Due to the unavailability of residential beds - indeed, the unavailability of the entire work release program - Collins could not be placed in HCCC as ordered, which resulted in HCCC seeking direction from the trial court. Under these specific circumstances, we understand the trial court's consideration of the impossibility of this portion of the executed sentence as being akin to an illegal sentence that requires correction.
[¶18] Moreover, the direct commitment portion of the original sentence was, in fact, facially invalid from the start. I.C. § 35-38-2.6-1(b)(1) expressly provides that the direct placement chapter does not apply to persons convicted of sex crimes, which includes Collins's conviction for rape. In other words, the trial court had no statutory authority to order Collins's executed time to be served outside the DOC through a direct placement in HCCC.
[¶19] While a trial court has wide discretion in sentencing, it is well established that the court must act within statutorily prescribed limits. State v. Thomas, 827 N.E.2d 577, 580 (Ind.Ct.App. 2005) (considering whether the trial court exceeded its statutory authority by sentencing defendant to serve his executed sentence in the community corrections home detention program); see also Lockhart v. State, 671 N.E.2d 893, 904 (Ind.Ct.App. 1996); Niece v. State, 456 N.E.2d 1081, 1084 (Ind.Ct.App. 1983).
A sentence which is contrary to, or violative of, the penalty mandated by the applicable statute is an illegal sentence. Id. When the sentence imposed by the trial court is found to be improper, it is the general if not unanimous rule that the trial court has the power to vacate the illegal sentence and impose a
proper one. Williams v. State, 494 N.E.2d 1001, 1004 (Ind.Ct.App. 1986); see Devaney v. State, 578 N.E.2d 386, 389 (Ind.Ct.App. 1991) (holding that it is the duty of the appellate courts to bring illegal sentences into compliance even if the correction subsequently increases the sentence). Imposition of the corrected sentence does not run afoul of the prohibition against double jeopardy.Lockhart, 671 N.E.2d at 904.

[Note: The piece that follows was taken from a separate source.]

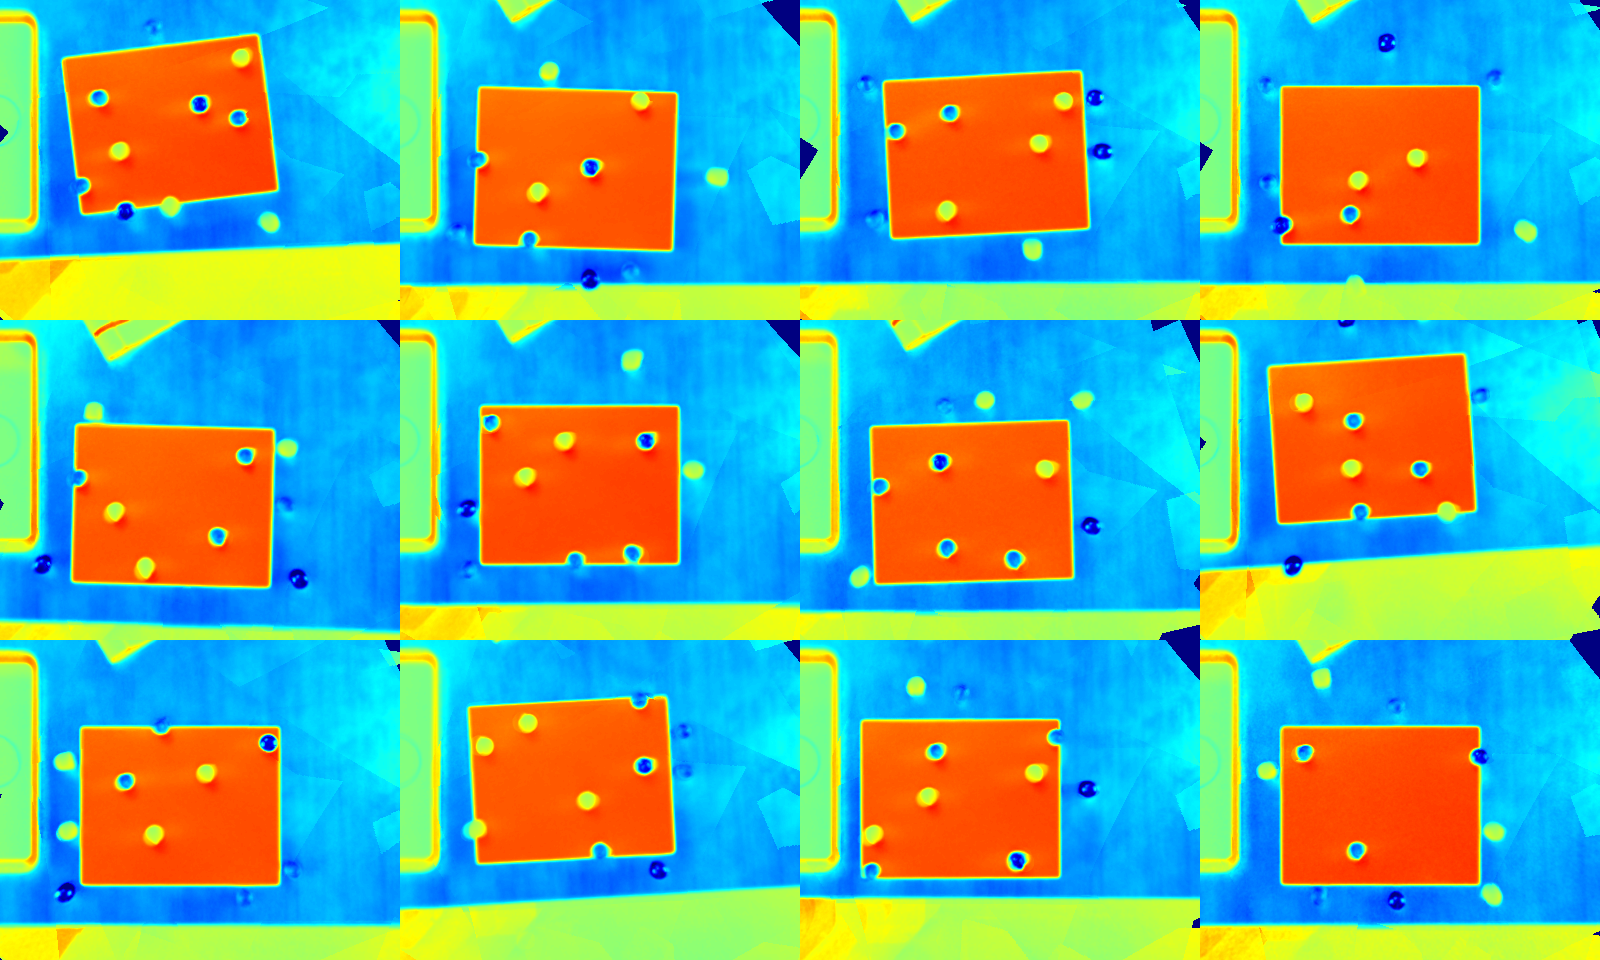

[¶20] The trial court had the authority to correct the impossible and illegal sentence in this case and, contrary to Collins's suggestion, could not simply change the fifth year of executed time to a direct commitment to home detention through HCCC. See I.C. § 35-38-2.6-1(b)(1). The trial court could only order the executed time for the rape conviction to be served in the DOC. Accordingly, we affirm this part of the corrected sentence.
[¶21] Finally, we cannot ignore the fact that the trial court improperly ordered Collins to serve his sixth year of executed time via a direct commitment to home detention through HCCC. As addressed above, Collins is not statutorily entitled to such an alternative placement. On remand, the trial court is directed to correct the sentence, which may include modifying that year from executed to suspended time to be served on home detention. Cf. Perry v. State, 25 N.E.3d 771,771 (Ind.Ct.App. 2015) (addressing, in another context, the legal distinction between the use of home detention as a condition of probation and the use of home detention as a direct placement in community corrections), trans. denied.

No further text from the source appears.